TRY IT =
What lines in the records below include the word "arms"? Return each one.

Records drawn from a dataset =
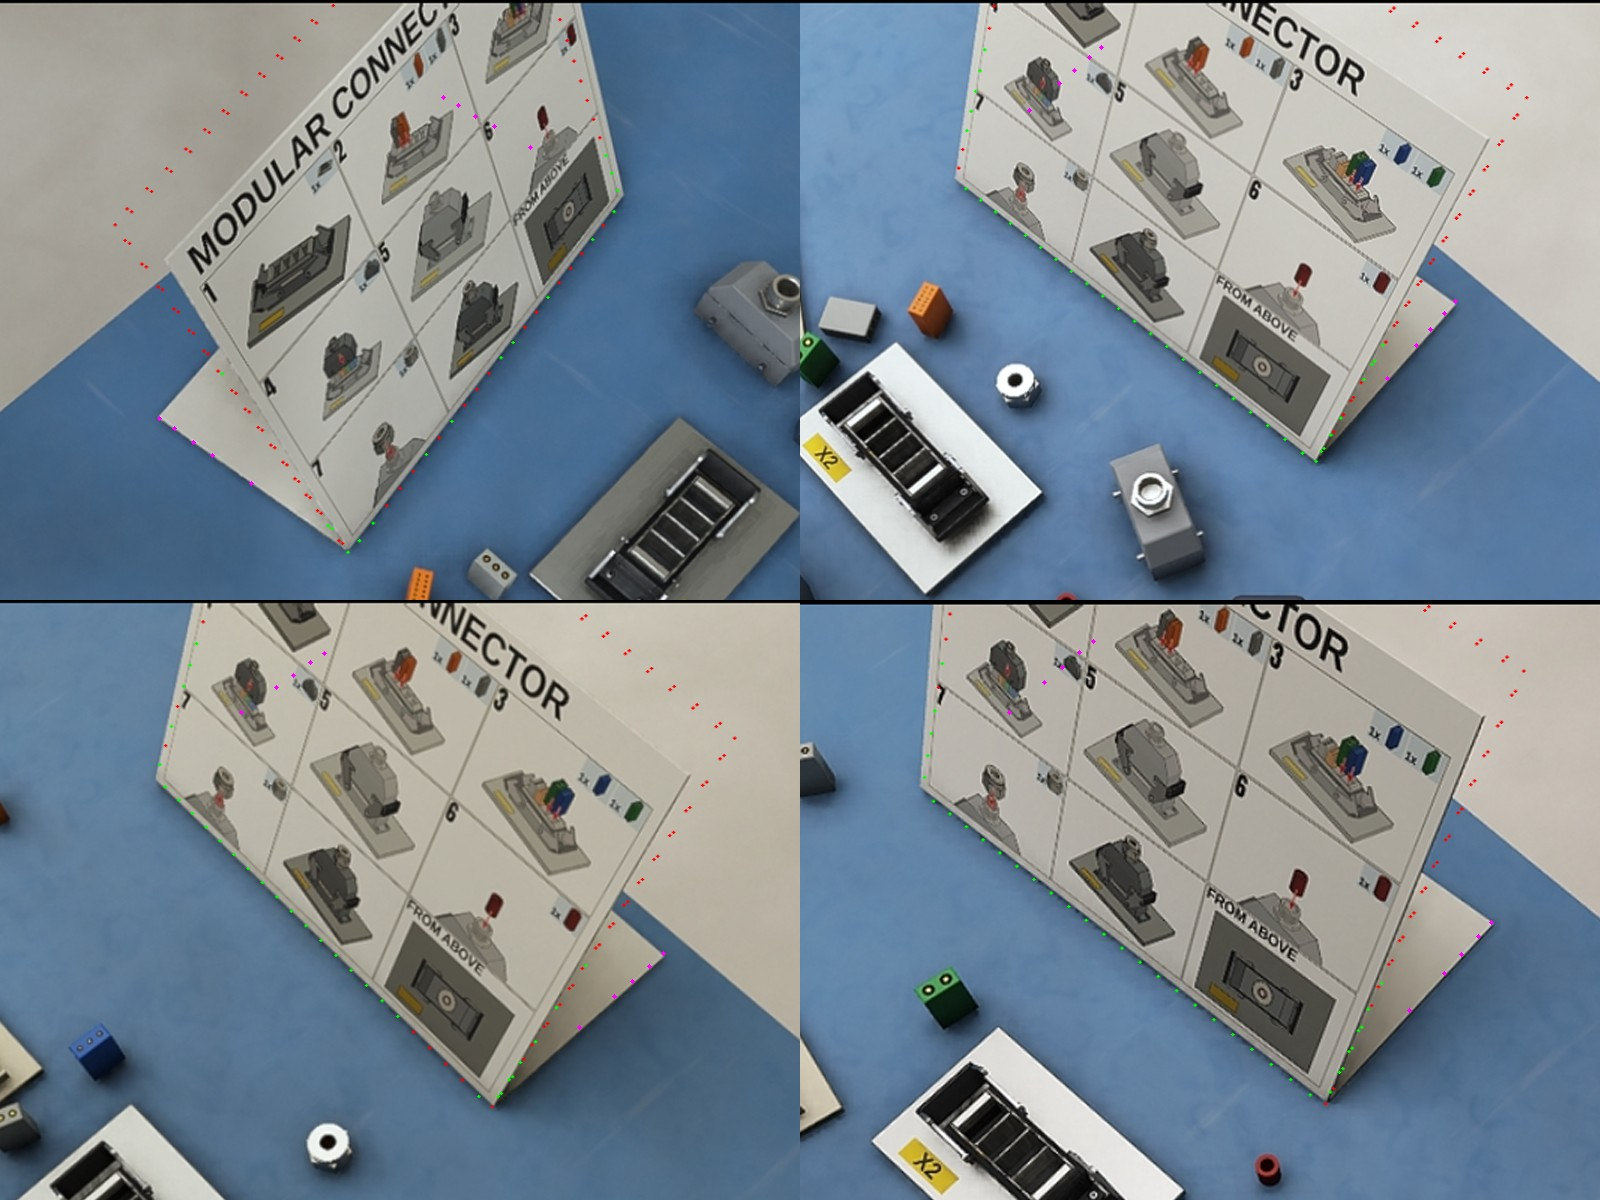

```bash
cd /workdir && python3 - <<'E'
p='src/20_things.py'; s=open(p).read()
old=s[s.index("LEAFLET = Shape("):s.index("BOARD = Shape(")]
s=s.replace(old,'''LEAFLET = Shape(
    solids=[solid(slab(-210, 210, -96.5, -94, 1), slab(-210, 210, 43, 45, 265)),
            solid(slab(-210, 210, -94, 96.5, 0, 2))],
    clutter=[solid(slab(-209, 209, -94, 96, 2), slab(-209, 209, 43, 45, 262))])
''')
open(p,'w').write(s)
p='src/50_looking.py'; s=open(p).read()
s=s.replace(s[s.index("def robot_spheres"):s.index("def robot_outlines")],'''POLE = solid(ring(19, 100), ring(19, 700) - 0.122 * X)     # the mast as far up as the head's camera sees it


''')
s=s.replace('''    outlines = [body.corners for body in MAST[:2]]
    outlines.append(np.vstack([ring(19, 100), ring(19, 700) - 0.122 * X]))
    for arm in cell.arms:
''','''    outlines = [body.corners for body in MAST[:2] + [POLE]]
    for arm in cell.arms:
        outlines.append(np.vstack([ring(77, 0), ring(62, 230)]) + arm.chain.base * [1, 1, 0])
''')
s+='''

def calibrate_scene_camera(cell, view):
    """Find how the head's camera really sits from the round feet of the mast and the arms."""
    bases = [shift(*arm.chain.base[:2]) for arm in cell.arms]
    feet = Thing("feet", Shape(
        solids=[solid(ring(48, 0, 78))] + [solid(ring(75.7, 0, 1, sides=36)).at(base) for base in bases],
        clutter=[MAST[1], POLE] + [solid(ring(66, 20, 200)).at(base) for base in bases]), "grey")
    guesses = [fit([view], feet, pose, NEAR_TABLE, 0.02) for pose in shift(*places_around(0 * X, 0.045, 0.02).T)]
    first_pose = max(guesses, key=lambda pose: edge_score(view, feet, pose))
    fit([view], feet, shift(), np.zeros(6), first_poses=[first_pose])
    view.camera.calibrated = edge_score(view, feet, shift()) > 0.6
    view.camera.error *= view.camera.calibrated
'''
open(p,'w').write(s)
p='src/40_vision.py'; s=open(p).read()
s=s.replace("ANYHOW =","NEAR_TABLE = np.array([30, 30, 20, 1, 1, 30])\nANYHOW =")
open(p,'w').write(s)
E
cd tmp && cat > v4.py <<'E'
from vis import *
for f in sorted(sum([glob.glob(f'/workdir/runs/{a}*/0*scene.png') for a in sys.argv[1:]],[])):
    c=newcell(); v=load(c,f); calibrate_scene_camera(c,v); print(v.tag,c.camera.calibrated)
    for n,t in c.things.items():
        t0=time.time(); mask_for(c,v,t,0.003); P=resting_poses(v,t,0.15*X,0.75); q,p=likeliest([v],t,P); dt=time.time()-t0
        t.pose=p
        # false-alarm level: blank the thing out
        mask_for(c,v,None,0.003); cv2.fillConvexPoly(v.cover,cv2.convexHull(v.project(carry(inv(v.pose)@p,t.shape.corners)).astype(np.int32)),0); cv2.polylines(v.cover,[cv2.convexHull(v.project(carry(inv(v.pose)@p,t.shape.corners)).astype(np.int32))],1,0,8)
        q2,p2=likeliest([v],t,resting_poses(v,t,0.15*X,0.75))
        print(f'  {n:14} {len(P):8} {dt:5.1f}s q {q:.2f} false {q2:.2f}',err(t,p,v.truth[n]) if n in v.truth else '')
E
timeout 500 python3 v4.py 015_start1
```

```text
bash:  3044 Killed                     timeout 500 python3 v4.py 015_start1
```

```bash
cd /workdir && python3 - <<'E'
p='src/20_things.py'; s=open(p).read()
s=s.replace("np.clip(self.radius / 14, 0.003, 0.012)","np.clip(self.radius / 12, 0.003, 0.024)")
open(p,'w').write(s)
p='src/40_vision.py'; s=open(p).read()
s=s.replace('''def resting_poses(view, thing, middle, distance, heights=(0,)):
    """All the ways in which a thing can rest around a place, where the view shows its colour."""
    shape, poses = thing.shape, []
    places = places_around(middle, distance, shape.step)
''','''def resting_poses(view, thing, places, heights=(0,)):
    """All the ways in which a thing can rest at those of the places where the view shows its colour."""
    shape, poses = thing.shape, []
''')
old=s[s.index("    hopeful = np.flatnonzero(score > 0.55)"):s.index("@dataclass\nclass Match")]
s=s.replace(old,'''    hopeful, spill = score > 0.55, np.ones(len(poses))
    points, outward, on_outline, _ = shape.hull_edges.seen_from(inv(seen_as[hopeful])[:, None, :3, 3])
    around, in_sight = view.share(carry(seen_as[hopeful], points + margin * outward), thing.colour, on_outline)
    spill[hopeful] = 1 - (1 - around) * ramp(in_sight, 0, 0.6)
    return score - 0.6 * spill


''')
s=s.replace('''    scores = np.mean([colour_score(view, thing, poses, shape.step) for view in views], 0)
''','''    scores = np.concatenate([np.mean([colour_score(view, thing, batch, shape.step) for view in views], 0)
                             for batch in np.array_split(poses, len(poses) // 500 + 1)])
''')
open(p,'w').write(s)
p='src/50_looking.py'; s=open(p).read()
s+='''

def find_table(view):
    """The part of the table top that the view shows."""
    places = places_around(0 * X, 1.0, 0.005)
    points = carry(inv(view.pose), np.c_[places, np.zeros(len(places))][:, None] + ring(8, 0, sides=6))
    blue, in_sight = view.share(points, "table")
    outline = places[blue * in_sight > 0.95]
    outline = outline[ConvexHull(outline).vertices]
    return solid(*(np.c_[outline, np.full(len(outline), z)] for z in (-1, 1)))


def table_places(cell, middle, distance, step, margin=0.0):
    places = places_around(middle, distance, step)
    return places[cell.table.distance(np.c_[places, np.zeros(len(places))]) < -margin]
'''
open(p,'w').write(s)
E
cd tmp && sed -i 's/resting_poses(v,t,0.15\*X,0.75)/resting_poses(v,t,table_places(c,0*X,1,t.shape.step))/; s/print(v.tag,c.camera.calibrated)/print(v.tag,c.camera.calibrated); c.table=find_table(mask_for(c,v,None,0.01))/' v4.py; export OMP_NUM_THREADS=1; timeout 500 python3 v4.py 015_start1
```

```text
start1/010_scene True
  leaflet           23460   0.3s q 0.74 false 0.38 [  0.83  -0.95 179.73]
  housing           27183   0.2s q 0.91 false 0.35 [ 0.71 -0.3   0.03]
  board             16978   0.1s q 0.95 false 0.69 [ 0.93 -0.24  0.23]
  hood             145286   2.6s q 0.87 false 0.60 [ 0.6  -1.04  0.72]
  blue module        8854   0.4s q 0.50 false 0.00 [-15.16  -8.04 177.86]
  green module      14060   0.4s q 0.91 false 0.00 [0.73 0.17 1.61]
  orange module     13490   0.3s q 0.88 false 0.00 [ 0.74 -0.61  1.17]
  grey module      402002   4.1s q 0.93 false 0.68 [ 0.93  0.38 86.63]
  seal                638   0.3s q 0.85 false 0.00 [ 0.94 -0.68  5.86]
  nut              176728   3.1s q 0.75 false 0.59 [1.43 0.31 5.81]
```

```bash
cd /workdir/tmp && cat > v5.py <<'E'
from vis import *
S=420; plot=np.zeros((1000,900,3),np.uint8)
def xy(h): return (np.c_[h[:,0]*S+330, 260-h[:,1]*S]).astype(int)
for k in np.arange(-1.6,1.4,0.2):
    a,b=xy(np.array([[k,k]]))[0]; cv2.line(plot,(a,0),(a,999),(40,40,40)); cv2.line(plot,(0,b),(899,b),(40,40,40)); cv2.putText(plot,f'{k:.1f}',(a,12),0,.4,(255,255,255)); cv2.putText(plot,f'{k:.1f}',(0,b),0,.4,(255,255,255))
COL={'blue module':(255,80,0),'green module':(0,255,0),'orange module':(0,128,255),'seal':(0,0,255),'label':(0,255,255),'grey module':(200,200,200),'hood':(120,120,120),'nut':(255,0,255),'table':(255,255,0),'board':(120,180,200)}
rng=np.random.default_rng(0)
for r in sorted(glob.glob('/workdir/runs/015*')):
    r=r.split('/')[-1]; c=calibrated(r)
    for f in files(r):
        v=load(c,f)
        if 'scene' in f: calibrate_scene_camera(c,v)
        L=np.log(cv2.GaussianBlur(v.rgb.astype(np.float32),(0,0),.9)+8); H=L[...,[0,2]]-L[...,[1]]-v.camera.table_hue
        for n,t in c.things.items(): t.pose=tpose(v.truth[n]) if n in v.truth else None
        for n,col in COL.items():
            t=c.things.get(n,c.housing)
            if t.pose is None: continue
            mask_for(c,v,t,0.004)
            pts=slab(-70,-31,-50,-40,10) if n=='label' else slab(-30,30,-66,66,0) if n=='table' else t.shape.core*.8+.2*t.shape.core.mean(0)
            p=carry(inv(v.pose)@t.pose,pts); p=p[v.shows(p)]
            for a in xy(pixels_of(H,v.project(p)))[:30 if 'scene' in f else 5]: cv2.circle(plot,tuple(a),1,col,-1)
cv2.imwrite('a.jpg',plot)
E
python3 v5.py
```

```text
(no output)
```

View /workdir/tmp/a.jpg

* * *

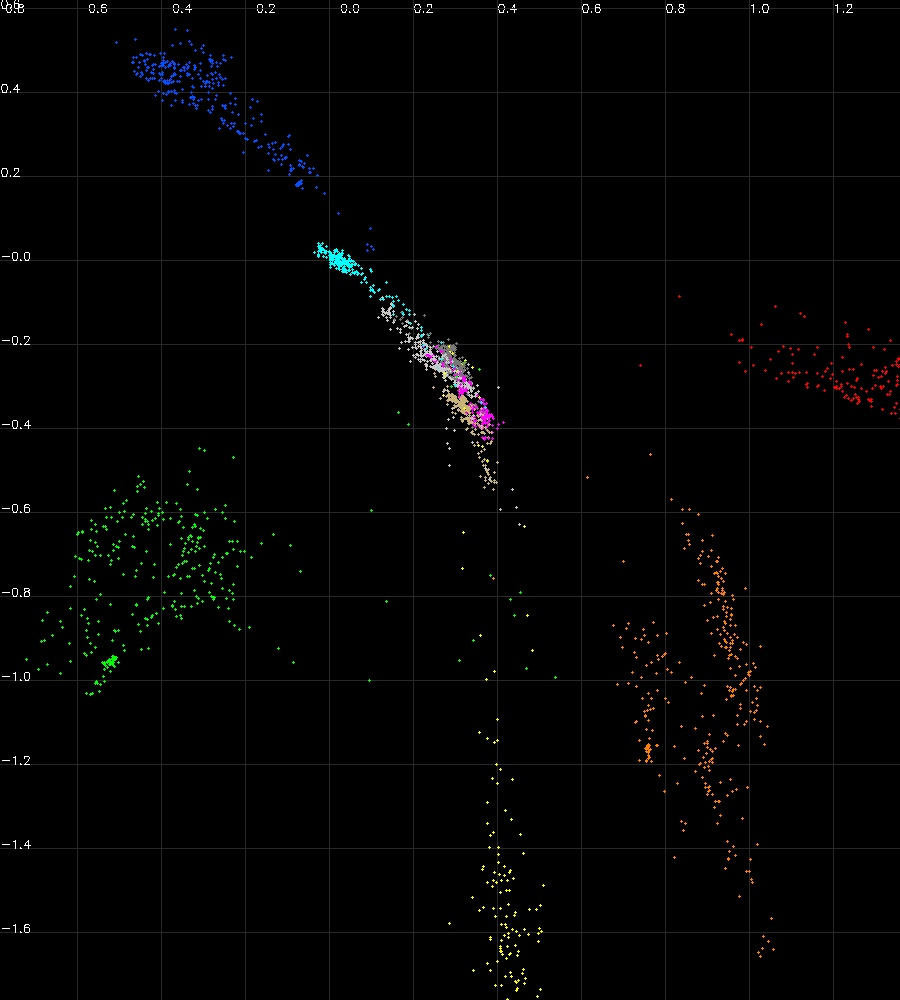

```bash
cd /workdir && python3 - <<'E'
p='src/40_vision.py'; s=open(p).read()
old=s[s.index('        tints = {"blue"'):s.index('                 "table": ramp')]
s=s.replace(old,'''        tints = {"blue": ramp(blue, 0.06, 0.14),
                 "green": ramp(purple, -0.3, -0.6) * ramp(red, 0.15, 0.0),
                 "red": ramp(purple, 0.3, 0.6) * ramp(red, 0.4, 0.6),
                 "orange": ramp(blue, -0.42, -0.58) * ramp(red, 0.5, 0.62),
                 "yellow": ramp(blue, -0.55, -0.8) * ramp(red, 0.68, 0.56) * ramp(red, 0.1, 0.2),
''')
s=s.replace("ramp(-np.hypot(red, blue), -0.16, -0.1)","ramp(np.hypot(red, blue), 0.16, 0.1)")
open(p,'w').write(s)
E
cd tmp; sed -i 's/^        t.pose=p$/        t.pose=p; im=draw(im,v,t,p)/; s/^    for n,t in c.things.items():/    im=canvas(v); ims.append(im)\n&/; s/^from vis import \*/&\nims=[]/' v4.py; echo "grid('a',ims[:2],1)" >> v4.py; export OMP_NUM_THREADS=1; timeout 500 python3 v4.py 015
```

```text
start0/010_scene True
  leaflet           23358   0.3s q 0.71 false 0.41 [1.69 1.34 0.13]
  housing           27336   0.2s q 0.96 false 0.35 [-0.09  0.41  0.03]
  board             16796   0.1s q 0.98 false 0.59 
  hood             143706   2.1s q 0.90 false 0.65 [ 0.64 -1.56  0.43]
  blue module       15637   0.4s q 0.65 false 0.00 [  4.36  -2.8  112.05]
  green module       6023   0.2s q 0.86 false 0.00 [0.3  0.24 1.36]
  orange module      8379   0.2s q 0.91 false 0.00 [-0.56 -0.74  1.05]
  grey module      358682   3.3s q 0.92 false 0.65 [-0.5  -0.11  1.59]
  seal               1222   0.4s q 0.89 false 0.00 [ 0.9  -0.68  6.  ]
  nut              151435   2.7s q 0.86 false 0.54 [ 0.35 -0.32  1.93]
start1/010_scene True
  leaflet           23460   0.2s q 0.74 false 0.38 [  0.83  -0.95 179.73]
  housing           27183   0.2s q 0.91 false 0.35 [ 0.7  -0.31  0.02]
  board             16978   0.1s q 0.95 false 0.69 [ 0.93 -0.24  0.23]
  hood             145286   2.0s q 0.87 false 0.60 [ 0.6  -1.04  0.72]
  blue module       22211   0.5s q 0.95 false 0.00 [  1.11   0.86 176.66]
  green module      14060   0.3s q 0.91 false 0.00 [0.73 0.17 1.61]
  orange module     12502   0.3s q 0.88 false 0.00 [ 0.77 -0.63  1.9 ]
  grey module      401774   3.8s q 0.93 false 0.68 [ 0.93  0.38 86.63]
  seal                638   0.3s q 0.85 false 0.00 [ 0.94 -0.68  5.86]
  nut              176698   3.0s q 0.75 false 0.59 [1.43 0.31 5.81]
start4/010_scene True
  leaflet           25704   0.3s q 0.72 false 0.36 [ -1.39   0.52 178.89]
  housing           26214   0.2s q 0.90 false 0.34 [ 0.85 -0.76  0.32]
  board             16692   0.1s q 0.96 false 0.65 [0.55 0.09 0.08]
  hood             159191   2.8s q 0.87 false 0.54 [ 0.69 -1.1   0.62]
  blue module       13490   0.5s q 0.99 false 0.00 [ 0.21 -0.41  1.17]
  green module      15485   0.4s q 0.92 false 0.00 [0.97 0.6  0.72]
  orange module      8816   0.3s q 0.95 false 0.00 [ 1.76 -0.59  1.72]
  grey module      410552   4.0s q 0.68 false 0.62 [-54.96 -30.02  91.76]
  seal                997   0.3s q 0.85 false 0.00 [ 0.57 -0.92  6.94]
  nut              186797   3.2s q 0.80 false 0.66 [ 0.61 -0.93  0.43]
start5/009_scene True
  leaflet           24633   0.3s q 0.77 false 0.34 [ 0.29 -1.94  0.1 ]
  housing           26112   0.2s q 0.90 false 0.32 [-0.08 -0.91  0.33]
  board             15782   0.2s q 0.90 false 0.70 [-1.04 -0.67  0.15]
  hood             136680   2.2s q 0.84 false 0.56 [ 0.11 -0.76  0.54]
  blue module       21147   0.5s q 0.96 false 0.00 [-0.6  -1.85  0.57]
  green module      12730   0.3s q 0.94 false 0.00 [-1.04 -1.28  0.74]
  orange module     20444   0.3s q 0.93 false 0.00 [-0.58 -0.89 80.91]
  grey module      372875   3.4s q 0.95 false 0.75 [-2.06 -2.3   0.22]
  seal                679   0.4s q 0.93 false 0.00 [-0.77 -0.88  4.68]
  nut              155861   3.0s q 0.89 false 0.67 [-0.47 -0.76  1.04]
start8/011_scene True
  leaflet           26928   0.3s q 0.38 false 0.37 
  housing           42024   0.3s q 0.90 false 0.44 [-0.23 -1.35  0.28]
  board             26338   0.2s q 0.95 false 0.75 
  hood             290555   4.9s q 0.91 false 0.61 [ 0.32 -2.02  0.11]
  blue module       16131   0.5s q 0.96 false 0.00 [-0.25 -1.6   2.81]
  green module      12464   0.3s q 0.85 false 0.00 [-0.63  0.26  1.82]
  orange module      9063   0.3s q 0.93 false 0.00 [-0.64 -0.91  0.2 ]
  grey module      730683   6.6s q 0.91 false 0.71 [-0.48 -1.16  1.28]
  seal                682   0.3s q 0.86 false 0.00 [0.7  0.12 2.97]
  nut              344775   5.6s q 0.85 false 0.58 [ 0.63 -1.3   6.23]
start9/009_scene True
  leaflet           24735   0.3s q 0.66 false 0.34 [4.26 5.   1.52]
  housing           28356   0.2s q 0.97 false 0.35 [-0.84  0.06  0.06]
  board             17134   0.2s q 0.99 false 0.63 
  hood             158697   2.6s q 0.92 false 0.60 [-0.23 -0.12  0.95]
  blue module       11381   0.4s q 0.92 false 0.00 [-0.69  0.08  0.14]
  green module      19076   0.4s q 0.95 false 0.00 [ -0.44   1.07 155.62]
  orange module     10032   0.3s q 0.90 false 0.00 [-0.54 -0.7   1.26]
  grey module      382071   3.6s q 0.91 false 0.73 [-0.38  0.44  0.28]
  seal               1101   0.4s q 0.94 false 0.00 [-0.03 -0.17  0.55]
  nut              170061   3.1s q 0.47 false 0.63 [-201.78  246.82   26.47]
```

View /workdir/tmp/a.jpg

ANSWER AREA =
    for arm in cell.arms:
    for arm in cell.arms:
    """Find how the head's camera really sits from the round feet of the mast and the arms."""
    bases = [shift(*arm.chain.base[:2]) for arm in cell.arms]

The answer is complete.